Stéphanie Latte Abdallah, historienne : « Le plan “de paix” de Trump a imposé une vision du futur de Gaza fondée sur la logique coloniale »

La trêve dans la bande de Gaza et la perspective d’une entrée suffisante d’aide humanitaire ont été un immense soulagement. Pourtant, en l’état, le plan dit « de paix » du président américain, Donald Trump, n’est pas même un cessez-le-feu et n’est en rien d’un nouveau genre, puisque, comme au Liban, il n’empêche pas la continuation des attaques de l’armée israélienne : 241 Palestiniens de Gaza ont été tués depuis son entrée en vigueur [le 10 octobre].

Si on accepte néanmoins de s’y pencher, la première chose qui saute aux yeux est que ce plan s’inscrit dans la continuité des projets précédents : celui d’une « riviera » – qui prévoyait de déplacer les 2,2 millions de Gazaouis hors de l’enclave ; celui baptisé « Gaza 2035 » par le premier ministre israélien, Benyamin Nétanyahou ; ou plus récemment celui du Great Trust (Great pour Gaza Reconstitution, Economic Acceleration and Transformation) développé par l’Institut Tony Blair et le Boston Consulting Group. Sans oublier les spéculations immobilières de Jared Kushner, gendre et conseiller de Donald Trump.
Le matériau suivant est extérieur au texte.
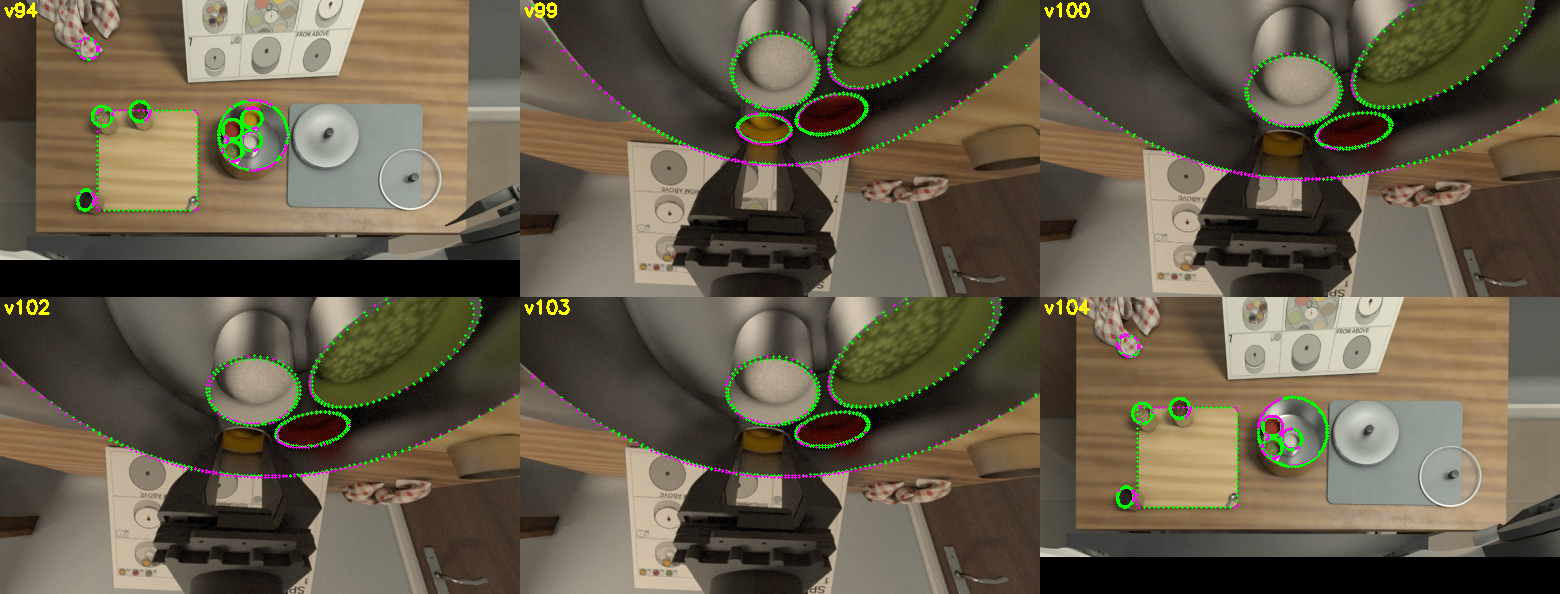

En ce sens, ce nouveau plan est totalement américano-israélien. Les acteurs sont les mêmes – l’Institut Tony Blair est notamment financé par le milliardaire américain Larry Ellison, un des plus gros donateurs de l’organisation Les Amis de l’armée israélienne – et les visions futuristes et dystopiques qui le portent, ancrées dans un technolibéralisme conquérant, sont absolument concordantes.
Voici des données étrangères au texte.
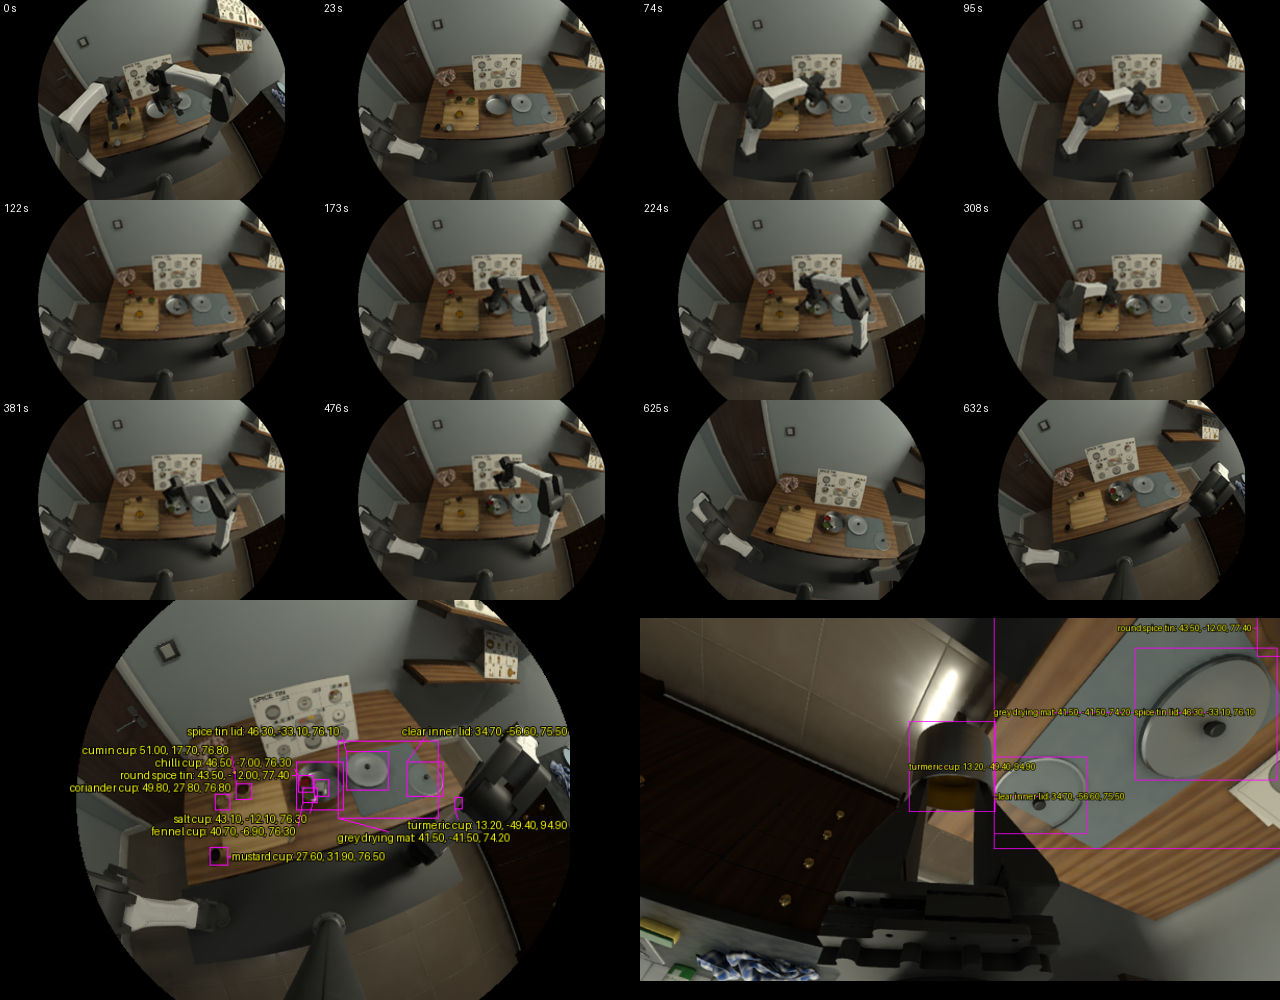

Ce plan imagine une reconstruction totale de Gaza à partir d’un territoire réduit à néant, une tabula rasa. La planification urbaine et les infrastructures sont présentées comme innovantes, appuyées sur les technologies, notamment sécuritaires et environnementales, et sur l’intelligence artificielle. Leur réalisation doit bénéficier aux entreprises américaines et israéliennes, mais aussi aux pays pétroliers du Golfe, mobilisés pour le financer, comme aux pays arabes voisins – en premier lieu l’Egypte. Fondé sur une logique extractiviste, il vise l’exploitation, d’abord par ses promoteurs, des gisements de gaz et de pétrole au large de Gaza, estimés respectivement à environ 33 milliards de mètres cubes de gaz, selon la compagnie Shell, et à 1,7 milliard de barils de pétrole, d’après un rapport de la Conférence des Nations unies sur le commerce et le développement, publié en 2019.